5 Healthy Foods that are Making You Fat

If you are, do not run a diet program. And want to burden the body quickly, you come on the right blog. This time we are discussing how Healthy Foods that are Making You Fat.

1. Fruit Smoothies 

Fruit Smoothies contains 450 Cals per serving Almond milk, a bunch of fruits, some nuts, peanut butter, yogurt, healthy sweeteners, protein powders ... all healthy right ?!
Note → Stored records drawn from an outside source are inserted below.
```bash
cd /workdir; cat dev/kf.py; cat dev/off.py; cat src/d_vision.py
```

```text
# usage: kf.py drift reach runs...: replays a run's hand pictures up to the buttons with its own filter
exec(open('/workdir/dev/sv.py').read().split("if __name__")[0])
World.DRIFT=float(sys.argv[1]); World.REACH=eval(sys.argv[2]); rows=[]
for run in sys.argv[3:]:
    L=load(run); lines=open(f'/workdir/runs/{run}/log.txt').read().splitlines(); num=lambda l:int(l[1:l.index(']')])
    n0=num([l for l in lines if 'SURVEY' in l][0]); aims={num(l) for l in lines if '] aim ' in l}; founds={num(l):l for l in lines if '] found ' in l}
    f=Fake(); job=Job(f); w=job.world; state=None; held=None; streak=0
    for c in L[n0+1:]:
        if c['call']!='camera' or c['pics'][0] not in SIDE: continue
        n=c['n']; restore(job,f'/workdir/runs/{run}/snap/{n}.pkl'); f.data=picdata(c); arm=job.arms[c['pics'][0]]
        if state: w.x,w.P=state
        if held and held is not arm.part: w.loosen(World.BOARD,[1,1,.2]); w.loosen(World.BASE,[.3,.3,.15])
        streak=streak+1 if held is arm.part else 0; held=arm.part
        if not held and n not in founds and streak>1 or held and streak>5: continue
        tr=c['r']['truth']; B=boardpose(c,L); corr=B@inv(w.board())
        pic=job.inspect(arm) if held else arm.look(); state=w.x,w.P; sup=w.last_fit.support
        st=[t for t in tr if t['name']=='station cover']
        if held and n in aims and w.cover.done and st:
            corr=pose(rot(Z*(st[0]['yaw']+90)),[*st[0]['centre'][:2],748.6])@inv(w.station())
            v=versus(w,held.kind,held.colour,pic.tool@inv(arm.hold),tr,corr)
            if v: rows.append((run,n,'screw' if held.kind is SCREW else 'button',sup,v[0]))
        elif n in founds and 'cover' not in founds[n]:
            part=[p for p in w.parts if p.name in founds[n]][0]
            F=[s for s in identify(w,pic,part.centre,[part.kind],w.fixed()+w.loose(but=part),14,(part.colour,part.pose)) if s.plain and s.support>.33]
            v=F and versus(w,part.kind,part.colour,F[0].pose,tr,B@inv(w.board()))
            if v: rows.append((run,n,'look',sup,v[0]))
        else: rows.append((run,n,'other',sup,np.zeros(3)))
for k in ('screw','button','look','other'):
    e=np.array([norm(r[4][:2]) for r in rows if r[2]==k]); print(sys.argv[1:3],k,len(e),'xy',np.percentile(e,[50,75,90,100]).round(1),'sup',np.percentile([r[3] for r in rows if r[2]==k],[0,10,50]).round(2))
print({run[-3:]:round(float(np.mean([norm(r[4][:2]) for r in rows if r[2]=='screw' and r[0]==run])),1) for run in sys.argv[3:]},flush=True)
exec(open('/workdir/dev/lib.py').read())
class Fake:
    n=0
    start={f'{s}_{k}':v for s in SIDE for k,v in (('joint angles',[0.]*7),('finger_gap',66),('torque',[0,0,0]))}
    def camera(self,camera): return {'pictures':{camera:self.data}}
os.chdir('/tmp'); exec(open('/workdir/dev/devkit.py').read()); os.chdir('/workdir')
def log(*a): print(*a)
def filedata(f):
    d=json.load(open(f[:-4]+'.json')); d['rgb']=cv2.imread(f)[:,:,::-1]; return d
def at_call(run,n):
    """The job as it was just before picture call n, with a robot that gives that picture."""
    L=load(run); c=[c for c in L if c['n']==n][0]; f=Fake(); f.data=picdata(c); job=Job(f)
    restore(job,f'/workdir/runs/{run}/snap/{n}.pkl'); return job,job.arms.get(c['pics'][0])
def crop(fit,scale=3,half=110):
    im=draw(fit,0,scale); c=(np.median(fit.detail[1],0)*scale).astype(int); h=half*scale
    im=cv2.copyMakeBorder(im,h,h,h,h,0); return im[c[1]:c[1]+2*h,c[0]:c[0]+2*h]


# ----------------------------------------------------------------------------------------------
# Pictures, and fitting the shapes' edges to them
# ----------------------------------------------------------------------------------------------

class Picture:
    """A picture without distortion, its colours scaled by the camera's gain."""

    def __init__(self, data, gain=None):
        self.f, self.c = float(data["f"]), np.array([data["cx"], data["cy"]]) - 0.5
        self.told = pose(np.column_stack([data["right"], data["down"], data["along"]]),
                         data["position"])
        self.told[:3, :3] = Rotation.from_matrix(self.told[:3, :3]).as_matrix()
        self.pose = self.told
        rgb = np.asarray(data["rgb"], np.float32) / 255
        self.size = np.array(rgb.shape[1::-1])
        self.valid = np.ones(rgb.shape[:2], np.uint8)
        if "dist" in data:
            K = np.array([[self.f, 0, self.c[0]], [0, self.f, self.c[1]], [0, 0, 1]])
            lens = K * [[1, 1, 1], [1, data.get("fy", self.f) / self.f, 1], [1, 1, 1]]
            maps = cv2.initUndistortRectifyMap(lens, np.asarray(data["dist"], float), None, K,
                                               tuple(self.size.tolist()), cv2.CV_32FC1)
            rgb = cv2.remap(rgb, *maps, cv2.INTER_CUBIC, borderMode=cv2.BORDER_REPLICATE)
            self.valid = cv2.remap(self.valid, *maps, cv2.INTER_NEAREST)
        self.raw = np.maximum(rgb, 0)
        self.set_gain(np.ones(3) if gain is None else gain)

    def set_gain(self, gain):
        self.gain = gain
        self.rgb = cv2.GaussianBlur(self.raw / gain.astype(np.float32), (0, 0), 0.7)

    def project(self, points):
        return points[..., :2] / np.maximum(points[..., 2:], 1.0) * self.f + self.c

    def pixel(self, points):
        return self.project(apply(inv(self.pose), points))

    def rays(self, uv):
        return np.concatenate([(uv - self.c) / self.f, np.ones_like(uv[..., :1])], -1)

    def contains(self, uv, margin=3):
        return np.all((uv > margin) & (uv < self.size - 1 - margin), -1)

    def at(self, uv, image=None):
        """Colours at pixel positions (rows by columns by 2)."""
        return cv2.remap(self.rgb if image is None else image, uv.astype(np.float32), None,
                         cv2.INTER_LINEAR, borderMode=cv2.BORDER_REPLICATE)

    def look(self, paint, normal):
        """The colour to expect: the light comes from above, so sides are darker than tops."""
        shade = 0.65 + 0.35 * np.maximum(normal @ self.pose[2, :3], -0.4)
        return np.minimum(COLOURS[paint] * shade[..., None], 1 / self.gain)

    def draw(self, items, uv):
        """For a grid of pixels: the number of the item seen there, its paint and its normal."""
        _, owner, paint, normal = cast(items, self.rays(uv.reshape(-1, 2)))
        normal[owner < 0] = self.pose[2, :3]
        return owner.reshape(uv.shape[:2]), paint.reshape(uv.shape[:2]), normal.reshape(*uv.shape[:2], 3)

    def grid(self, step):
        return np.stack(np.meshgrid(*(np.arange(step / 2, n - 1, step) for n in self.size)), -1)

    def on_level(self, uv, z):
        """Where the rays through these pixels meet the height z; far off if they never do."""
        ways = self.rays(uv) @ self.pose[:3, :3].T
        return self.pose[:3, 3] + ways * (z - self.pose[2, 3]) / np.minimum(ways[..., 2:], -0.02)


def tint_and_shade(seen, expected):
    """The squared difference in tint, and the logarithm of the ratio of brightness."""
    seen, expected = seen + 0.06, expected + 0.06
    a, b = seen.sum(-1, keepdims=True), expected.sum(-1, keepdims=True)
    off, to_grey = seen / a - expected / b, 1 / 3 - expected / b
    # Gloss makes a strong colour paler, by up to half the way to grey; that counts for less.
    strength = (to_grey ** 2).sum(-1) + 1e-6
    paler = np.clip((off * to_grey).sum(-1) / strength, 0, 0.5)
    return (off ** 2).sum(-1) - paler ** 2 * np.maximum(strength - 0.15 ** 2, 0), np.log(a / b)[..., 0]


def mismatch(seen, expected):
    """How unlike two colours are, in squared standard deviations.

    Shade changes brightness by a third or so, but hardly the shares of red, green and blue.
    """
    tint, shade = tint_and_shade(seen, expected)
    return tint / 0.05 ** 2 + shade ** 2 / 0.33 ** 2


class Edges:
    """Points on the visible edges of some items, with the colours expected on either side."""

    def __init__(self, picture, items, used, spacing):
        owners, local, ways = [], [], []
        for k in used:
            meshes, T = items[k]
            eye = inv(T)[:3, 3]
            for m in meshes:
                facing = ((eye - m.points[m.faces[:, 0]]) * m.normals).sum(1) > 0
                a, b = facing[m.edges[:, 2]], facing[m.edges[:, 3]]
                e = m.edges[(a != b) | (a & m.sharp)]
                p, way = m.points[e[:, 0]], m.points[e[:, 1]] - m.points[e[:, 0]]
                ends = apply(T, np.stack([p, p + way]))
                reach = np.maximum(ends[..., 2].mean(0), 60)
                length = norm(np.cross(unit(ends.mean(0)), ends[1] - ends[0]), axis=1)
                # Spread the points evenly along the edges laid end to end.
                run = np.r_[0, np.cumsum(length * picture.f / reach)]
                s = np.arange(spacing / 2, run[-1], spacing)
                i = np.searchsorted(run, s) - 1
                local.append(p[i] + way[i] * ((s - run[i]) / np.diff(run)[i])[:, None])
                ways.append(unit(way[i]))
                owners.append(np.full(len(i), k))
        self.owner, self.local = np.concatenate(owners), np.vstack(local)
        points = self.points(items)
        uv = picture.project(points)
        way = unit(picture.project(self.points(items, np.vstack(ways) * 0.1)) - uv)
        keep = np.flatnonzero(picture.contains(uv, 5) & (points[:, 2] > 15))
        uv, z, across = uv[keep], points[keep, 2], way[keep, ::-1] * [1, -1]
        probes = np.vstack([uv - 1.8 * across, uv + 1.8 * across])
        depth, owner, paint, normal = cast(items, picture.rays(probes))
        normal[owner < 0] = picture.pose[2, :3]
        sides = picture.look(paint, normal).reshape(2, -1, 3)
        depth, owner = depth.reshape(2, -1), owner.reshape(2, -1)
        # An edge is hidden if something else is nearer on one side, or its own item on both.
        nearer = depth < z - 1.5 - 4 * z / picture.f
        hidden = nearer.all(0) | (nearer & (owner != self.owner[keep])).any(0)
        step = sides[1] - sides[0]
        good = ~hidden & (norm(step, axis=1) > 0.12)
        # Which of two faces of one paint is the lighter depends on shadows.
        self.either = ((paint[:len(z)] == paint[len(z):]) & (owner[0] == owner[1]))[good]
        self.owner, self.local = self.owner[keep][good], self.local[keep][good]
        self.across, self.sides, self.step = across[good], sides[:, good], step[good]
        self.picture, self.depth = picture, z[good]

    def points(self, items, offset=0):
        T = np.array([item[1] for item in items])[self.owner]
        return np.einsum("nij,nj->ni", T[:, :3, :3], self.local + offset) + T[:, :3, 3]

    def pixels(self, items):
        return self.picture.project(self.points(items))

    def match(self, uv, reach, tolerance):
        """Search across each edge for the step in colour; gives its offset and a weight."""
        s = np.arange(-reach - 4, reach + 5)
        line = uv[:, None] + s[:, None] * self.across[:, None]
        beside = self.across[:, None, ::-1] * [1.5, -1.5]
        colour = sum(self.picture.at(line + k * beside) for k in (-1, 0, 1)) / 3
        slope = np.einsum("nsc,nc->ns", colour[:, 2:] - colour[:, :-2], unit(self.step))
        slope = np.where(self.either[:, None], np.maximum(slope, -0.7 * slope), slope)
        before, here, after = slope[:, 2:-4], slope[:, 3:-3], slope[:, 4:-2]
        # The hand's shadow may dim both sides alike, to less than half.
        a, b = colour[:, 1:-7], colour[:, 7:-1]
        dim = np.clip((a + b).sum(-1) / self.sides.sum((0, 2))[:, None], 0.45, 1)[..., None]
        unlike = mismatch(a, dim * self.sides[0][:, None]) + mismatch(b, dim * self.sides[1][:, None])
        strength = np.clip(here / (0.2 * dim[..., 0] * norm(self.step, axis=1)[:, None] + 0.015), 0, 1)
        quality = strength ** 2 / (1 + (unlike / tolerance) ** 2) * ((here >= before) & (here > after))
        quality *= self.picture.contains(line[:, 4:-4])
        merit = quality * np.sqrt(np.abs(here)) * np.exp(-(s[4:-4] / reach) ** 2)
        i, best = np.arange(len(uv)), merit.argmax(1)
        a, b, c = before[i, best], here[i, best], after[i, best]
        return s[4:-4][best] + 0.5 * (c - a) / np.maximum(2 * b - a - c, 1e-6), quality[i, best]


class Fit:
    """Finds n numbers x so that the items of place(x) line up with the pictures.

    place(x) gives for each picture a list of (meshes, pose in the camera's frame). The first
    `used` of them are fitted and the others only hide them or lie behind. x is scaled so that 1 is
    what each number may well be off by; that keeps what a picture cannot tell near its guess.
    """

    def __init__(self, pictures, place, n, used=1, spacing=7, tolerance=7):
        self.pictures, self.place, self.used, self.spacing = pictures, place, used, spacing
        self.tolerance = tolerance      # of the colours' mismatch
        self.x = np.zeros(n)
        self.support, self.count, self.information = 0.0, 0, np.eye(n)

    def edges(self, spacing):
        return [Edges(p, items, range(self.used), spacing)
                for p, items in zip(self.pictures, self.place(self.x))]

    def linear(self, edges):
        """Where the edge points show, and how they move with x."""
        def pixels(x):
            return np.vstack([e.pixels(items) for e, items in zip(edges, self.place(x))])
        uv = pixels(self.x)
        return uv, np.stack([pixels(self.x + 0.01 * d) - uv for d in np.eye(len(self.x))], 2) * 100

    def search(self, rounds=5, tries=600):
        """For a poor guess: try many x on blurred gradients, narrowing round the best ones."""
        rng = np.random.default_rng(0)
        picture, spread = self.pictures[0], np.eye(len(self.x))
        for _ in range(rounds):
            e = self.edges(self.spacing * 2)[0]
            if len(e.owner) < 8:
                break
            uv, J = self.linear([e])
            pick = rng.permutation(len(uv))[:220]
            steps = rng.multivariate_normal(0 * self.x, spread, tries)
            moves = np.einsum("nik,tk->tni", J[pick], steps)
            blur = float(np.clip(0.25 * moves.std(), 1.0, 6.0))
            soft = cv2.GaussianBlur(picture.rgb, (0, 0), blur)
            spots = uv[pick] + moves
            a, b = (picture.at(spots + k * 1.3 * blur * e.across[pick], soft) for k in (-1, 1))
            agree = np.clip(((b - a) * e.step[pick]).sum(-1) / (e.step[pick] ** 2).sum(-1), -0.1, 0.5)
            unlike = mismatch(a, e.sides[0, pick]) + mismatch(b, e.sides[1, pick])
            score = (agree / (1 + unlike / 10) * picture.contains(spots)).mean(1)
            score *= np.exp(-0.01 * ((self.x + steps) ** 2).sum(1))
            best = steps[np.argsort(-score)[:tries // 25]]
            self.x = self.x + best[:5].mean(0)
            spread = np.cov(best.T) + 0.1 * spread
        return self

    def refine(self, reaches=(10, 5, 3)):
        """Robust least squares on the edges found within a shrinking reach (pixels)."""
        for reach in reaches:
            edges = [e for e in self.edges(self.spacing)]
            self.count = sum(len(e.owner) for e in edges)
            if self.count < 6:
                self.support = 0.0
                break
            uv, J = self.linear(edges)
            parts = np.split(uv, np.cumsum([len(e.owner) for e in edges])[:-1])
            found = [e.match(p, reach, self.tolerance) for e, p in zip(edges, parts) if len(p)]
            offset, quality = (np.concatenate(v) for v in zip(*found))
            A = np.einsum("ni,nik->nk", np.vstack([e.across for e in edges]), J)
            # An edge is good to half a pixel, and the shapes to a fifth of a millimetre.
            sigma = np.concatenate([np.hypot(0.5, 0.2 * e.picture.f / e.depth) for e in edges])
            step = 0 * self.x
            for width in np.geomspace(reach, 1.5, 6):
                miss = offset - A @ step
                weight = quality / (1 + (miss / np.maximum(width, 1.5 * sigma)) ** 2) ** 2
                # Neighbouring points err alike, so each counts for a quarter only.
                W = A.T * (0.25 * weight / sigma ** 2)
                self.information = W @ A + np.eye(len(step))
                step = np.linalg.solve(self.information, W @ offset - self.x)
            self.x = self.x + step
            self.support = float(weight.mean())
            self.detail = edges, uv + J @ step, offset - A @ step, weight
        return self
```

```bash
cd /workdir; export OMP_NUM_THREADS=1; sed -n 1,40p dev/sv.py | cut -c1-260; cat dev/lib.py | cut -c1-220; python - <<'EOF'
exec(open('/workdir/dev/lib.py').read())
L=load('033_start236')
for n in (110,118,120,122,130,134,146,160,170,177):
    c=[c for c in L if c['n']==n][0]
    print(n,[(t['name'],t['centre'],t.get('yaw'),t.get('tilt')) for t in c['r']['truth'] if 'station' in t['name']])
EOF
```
Try adding all of your smoothie ingredients to the calorie tracking app and see what appears ...
Smoothies are really amazing and I highly recommend them, but they are very easy to overdo because ... liquid calories! They can easily replace or exceed all food at around 450 calories.
So pay attention to the portion size!

2. Hummus

Hummus There are 408 Cals per cup. I usually make my own hummus for an entire week. It has many health benefits and is packed with nutritious ingredients.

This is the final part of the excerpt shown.